Will the projects include the biopic on Gauhar Jaan, the first Indian artist to have recorded music on an 78 rpm record? “Gauhar Jaan is on ice,” Rao said. “It wasn’t intentioned as a biopic, but was looking at the larger culture of performing women. I have incorporated it into something else we are developing.” Already, one Gauhar Jaan biopic is in the works, to be made by Ashutosh Gowariker, and based on Vikram Sampath’s biography My Name is Gauhar Jaan.
Rao took the first steps towards her comeback in January, when she resigned as chair of the Mumbai Academy of Moving Image, which organises the annual Mumbai Film Festival. Rao was replaced by Bollywood actor Deepika Padukone.
“It was getting difficult to juggle, and by 2017, I found I had less and less time,” Rao said. “We had started looking for a new chair the previous year itself.”
Rao remains on the board of MAMI, alongside trustees who include festival director Anupama Chopra, Nita Ambani and her daughter, Isha Ambani, filmmakers Rohan Sippy and Zoya Akhtar and the actors Rana Daggubati and Riteish Deshmukh.
The festival’s 2018 edition was wracked by controversies arising from the participation of filmmakers accused of sexual assault and harassment.
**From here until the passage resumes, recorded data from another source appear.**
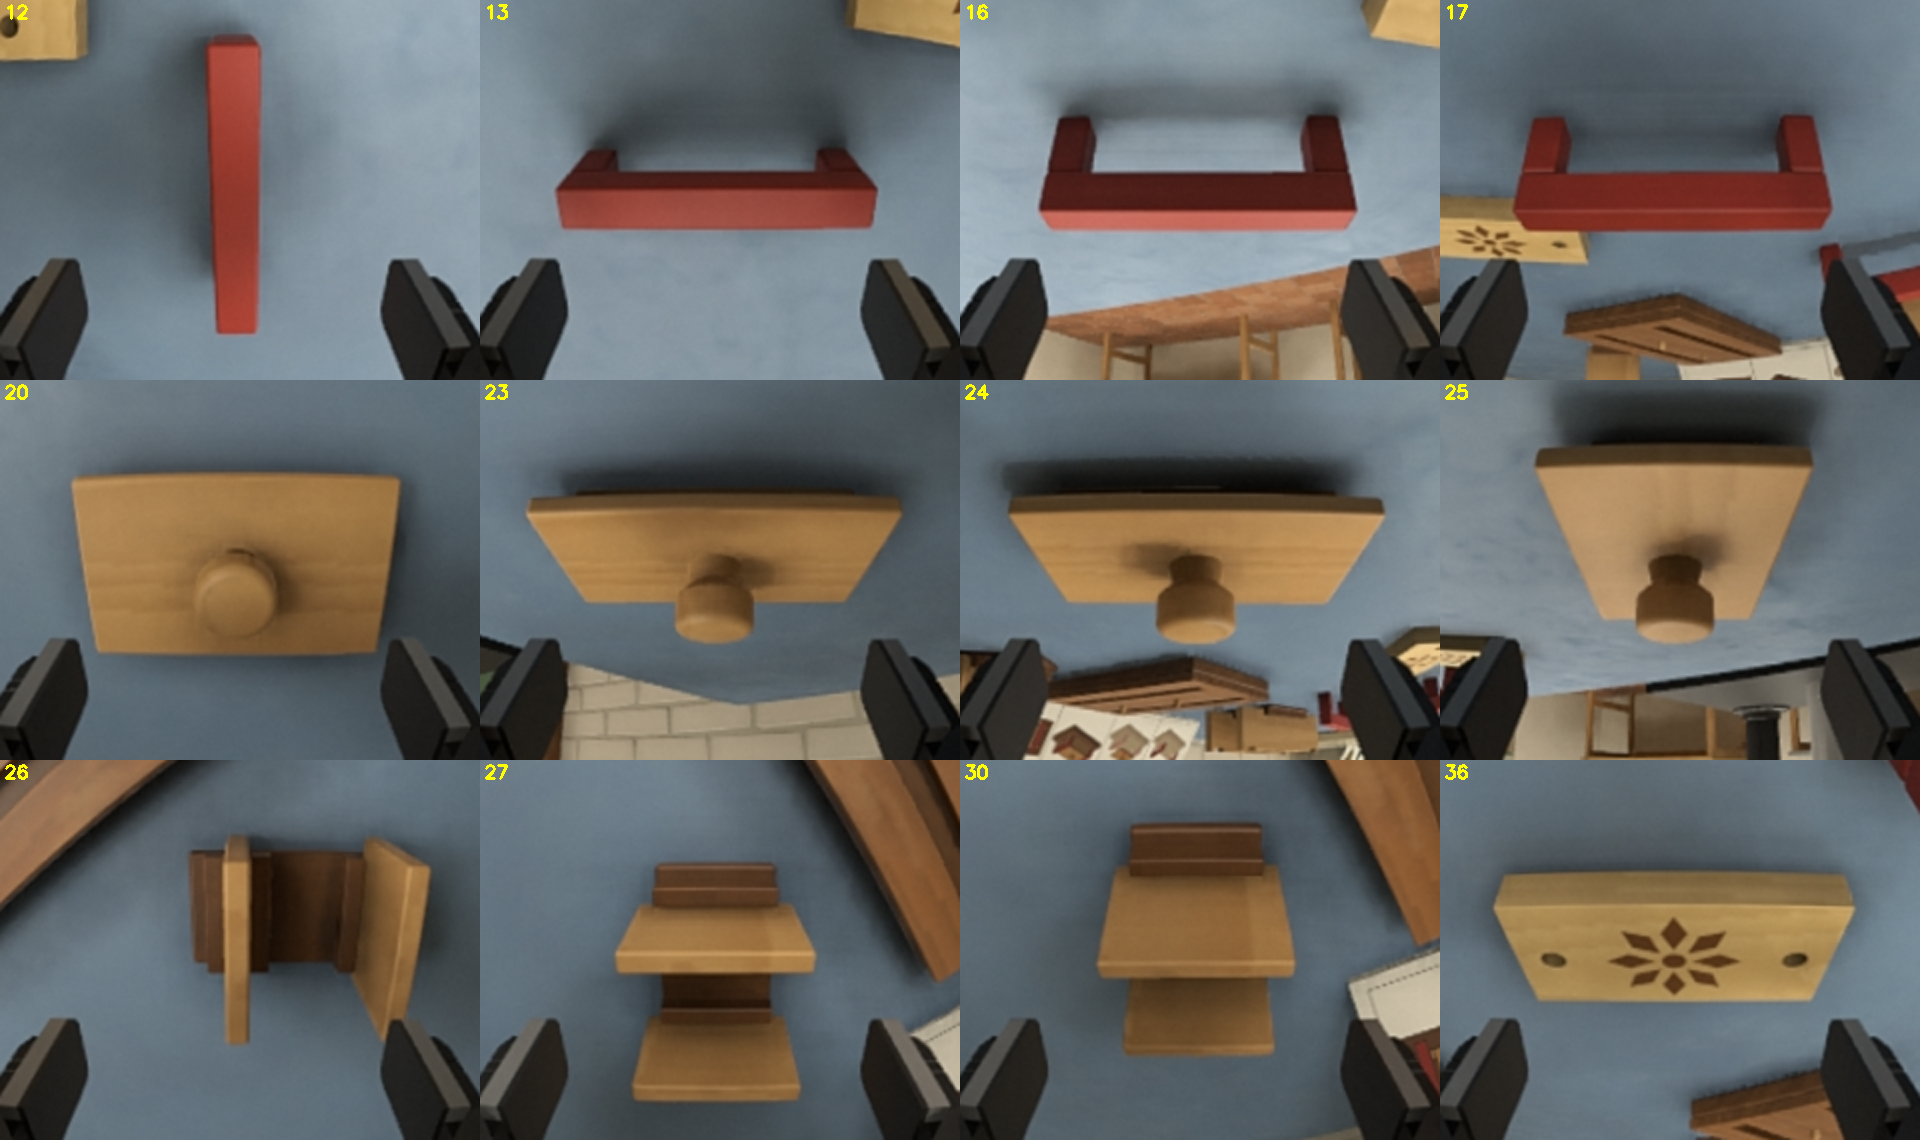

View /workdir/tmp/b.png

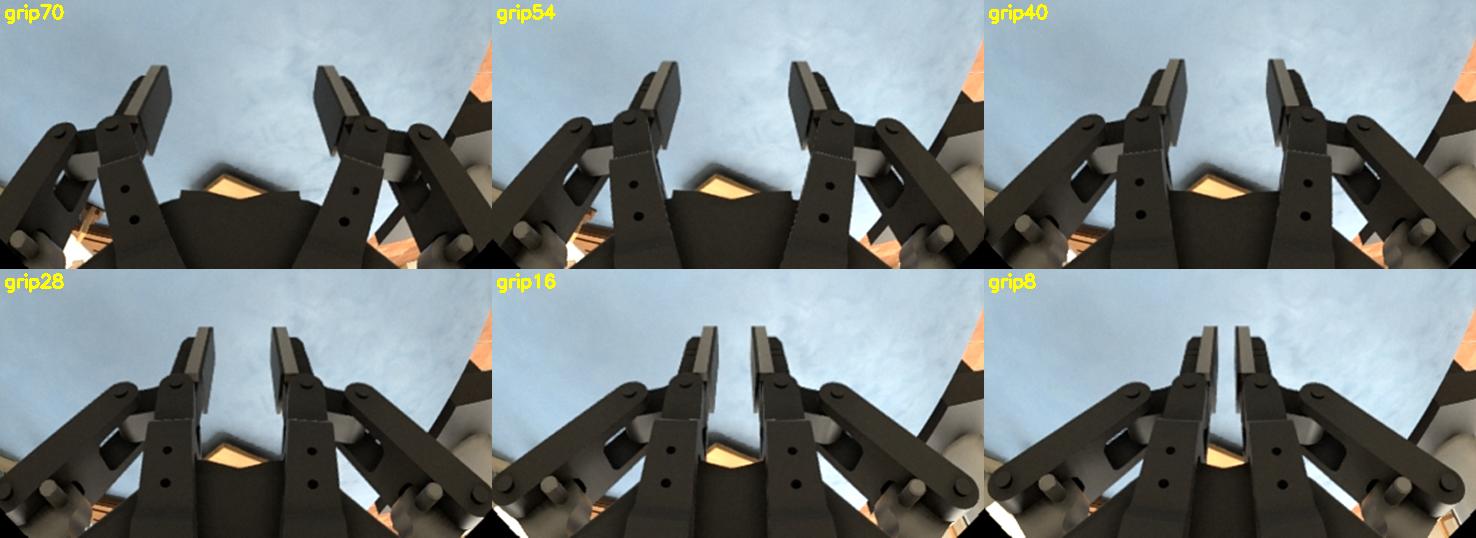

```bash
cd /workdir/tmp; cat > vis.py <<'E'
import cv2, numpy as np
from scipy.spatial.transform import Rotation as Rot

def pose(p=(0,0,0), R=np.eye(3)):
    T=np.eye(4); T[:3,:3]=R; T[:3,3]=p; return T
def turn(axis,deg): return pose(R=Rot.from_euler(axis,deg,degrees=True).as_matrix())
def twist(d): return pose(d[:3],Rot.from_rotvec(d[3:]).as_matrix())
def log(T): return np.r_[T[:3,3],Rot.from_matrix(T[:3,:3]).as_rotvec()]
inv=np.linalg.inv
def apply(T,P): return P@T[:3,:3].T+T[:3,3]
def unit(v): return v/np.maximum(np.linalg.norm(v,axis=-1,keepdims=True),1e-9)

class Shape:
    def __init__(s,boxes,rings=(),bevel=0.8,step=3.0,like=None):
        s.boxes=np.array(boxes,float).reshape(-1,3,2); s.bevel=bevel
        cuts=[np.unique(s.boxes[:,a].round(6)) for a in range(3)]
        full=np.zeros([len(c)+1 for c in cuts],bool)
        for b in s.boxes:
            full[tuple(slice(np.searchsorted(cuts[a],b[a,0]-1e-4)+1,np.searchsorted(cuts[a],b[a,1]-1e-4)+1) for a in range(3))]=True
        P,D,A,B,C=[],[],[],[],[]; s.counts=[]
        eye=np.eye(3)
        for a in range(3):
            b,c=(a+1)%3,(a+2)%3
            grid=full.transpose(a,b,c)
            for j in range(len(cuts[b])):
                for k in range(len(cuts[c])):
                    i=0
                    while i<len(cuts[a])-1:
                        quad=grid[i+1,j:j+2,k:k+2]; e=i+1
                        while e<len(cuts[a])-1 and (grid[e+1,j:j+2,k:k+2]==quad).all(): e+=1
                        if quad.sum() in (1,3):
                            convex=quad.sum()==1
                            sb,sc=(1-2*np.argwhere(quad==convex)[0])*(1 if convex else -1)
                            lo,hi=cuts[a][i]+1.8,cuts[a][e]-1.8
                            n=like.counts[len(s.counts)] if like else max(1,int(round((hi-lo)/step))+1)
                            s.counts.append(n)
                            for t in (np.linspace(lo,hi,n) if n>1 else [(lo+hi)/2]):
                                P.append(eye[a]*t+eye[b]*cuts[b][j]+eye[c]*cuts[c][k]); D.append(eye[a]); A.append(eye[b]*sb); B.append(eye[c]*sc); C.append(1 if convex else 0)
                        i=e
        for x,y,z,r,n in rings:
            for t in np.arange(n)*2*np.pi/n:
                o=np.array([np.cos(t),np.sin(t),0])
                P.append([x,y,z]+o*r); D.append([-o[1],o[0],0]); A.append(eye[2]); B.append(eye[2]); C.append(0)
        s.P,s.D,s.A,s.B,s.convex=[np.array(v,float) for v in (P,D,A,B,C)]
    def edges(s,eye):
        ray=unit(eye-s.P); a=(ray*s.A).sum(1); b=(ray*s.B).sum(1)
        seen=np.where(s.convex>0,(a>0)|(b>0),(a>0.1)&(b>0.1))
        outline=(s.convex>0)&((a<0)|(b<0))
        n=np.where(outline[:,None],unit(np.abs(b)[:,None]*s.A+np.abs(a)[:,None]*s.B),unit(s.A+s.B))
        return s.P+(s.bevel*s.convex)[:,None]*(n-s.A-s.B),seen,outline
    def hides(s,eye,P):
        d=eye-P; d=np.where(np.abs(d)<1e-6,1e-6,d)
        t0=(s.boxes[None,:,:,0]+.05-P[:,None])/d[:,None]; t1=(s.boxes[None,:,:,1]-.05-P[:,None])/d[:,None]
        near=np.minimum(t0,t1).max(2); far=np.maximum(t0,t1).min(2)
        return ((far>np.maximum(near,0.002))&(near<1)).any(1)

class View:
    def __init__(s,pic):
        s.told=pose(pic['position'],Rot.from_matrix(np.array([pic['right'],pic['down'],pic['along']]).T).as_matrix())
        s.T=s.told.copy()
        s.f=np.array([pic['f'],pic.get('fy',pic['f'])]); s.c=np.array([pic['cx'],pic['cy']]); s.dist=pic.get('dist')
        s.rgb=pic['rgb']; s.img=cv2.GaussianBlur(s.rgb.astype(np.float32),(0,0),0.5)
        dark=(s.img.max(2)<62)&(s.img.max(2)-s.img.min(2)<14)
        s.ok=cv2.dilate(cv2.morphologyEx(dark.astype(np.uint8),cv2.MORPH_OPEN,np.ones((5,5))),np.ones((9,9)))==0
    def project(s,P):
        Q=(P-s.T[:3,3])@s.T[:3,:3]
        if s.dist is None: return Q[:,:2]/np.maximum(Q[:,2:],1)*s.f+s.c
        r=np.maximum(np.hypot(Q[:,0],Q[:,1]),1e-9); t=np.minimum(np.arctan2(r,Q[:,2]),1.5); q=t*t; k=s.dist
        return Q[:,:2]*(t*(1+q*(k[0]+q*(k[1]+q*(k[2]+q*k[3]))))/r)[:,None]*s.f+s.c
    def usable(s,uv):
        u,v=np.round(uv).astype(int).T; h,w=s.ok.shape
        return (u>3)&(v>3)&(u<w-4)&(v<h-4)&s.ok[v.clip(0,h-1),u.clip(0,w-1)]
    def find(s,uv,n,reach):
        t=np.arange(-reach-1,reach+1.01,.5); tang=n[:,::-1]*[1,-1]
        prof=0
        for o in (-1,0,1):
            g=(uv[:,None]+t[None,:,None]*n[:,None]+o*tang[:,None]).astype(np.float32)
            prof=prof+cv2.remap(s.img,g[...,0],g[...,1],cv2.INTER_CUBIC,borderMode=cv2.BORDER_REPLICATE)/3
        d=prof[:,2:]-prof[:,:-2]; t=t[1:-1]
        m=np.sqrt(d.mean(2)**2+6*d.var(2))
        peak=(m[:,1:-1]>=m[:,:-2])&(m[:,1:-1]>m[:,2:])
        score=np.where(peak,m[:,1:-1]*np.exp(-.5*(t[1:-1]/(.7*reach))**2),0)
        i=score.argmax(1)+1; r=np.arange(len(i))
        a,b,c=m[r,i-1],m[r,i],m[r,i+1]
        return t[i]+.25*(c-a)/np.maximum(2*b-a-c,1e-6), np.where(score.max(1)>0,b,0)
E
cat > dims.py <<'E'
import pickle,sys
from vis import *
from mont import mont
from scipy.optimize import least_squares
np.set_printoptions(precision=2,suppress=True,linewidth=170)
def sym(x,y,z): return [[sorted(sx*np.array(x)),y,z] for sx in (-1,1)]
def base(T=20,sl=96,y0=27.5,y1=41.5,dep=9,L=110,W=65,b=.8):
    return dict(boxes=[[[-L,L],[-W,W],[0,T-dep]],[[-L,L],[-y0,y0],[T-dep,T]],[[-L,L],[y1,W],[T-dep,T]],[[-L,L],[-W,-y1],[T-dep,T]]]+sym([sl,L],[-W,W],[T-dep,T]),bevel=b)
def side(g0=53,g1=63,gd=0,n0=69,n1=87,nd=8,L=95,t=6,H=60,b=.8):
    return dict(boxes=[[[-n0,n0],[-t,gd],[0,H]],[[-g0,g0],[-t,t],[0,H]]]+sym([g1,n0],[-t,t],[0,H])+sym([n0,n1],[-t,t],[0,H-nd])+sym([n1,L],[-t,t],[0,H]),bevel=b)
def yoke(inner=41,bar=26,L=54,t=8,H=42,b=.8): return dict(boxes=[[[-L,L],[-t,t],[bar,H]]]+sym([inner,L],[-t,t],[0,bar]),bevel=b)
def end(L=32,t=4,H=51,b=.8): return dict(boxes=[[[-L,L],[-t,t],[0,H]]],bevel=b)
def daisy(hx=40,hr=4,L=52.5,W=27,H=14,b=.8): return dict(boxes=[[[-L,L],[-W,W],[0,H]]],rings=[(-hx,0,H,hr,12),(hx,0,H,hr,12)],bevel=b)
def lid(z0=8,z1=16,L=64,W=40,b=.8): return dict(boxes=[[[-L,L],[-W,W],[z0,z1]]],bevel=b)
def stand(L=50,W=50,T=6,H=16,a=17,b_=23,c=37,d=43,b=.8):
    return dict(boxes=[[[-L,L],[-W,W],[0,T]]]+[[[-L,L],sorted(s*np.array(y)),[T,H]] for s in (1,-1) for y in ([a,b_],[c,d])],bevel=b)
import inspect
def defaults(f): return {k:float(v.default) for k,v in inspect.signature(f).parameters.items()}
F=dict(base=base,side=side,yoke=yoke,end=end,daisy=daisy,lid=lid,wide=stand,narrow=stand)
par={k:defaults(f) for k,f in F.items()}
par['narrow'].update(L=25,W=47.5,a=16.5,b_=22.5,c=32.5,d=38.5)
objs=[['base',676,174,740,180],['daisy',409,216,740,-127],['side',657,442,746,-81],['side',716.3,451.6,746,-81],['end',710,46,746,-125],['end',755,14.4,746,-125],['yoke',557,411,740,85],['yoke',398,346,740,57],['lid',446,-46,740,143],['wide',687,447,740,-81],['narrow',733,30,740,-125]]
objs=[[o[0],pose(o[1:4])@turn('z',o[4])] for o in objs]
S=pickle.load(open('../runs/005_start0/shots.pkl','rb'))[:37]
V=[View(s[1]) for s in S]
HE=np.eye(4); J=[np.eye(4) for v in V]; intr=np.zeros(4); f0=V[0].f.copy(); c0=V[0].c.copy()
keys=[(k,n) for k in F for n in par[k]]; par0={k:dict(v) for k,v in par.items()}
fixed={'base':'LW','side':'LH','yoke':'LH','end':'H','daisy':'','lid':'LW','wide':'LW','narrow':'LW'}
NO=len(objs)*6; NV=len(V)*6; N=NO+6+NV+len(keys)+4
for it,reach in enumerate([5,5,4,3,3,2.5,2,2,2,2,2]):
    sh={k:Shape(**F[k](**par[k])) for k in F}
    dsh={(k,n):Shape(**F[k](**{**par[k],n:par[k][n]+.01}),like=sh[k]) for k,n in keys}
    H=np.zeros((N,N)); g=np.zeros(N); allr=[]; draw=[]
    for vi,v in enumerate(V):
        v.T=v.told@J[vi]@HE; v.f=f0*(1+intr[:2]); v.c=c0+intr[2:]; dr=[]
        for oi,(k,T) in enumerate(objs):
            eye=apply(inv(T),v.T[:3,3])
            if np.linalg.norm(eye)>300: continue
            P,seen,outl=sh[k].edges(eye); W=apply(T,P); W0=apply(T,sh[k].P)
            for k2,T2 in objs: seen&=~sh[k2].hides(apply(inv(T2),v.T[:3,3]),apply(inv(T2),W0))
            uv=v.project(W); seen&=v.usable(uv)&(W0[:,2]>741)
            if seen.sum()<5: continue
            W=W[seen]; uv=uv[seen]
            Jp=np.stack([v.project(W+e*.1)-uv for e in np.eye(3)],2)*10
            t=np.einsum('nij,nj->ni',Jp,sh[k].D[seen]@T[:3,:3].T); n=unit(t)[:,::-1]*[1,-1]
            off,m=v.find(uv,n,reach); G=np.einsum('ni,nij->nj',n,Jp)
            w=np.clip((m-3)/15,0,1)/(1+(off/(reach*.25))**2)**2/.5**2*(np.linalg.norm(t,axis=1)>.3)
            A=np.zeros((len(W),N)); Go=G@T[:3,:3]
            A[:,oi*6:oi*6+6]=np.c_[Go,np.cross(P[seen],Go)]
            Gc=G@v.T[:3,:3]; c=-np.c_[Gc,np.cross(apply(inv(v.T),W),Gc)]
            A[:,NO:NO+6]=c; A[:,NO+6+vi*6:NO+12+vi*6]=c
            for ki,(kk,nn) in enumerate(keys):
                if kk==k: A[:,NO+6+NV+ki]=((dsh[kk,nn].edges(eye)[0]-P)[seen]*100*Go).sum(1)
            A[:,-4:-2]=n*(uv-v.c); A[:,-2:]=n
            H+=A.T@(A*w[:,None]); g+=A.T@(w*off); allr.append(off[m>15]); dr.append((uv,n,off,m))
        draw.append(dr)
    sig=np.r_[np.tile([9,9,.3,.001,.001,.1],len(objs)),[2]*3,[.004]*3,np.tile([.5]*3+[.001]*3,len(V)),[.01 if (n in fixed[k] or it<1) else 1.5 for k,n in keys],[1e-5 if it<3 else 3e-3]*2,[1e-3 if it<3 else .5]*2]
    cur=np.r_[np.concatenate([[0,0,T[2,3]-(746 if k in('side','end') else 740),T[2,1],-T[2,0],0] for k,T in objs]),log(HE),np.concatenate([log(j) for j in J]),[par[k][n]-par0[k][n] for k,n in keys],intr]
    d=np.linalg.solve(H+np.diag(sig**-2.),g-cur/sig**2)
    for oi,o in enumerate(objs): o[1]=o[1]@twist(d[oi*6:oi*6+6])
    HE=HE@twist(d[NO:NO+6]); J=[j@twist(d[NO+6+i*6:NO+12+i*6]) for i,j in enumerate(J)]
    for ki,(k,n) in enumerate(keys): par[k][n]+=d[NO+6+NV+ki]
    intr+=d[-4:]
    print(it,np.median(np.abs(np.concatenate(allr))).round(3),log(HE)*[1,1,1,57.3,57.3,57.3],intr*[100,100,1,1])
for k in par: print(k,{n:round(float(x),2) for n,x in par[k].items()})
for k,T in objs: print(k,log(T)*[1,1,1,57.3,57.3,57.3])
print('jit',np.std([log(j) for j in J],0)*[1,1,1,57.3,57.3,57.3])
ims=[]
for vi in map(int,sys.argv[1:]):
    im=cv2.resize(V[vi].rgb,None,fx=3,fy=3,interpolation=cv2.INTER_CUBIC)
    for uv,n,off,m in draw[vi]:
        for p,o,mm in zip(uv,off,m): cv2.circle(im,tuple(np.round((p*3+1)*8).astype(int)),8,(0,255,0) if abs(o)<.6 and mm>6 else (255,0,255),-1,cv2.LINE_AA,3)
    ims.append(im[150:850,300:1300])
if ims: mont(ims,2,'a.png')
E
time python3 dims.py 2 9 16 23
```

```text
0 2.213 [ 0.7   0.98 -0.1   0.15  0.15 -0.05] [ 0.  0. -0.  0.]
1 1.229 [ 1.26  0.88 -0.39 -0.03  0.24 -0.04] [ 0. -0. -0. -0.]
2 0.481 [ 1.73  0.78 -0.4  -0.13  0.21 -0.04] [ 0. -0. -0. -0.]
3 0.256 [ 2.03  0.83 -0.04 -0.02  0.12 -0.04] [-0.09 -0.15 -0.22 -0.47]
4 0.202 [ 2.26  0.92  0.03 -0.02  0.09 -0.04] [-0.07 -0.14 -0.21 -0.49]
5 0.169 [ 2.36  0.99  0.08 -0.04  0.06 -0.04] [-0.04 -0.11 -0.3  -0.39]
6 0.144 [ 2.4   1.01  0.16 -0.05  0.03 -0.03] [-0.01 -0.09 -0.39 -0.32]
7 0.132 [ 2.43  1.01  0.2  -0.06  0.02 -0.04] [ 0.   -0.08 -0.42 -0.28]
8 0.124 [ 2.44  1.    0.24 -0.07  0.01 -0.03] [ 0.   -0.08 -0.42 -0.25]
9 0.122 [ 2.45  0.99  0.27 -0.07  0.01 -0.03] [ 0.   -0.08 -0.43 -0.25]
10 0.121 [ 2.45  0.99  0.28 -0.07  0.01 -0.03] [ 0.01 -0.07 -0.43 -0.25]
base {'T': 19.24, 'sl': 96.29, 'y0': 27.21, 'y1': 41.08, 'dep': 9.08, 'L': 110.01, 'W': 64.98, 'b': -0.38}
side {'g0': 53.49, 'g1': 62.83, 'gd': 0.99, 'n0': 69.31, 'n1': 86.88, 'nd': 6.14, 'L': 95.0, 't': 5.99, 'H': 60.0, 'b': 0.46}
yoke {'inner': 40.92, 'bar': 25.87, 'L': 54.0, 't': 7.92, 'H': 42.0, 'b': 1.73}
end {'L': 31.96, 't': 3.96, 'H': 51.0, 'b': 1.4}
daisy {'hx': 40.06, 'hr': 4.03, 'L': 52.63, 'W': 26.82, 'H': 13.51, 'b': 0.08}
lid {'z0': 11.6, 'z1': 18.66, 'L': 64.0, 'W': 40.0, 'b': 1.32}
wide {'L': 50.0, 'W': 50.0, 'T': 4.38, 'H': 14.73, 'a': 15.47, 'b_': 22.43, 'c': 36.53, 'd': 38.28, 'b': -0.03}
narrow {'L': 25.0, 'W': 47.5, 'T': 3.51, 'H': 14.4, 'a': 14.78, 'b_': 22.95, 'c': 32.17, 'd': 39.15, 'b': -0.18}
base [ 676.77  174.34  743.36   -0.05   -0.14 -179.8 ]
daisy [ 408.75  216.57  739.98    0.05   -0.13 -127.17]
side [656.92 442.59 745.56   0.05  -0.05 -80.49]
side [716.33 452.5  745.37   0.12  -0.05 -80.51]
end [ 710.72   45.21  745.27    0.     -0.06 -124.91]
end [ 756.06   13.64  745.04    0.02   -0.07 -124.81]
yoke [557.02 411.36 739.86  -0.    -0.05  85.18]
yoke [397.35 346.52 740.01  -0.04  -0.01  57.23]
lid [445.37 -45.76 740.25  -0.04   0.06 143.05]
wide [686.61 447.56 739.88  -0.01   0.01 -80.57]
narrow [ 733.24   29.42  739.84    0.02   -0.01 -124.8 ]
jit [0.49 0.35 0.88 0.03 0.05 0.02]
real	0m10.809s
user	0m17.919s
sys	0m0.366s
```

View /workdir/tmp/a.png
Rajat Kapur’s Kadakh and the All India Bakchod production Chintu Ka Birthday were dropped from the festival line-up following allegations against Kapoor and AIB member Gursimran Khamba and an associate writer, Utsav Chakraborty.
Also caught in the crossfire was Shazia Iqbal’s Bebaak, after media reports that the short film’s producer, Anurag Kashyap, had dragged his feet on a complaint of alleged sexual assault by his former producing partner, Vikas Bahl. Iqbal had said that she wasn’t given an official explanation, and that the festival had not acted in a similar fashion against another film supported by Kashyap.
“It is not right to be punished for a remote association,” Iqbal had told Scroll.in at the time. “People are telling me to take responsibility. But take responsibility for what? I would take responsibility if I assaulted someone or even if Anurag assaulted someone.”
It was a “very difficult time”, Rao recalled. “We had a lot of meetings, and we had to take a lot of decisions. MeToo was a movement that a lot of us supported. There were enough opinions on both sides. There was the feeling of, are you throwing the baby out with the bathwater? But it was also hard to turn a blind eye. We had to show solidarity with the broader issue.”
Alongside filmmaking, Rao is exploring farming. “It’s not been a hiatus that I have consciously taken, but a natural progression,” she said. “Building spaces is always intense.”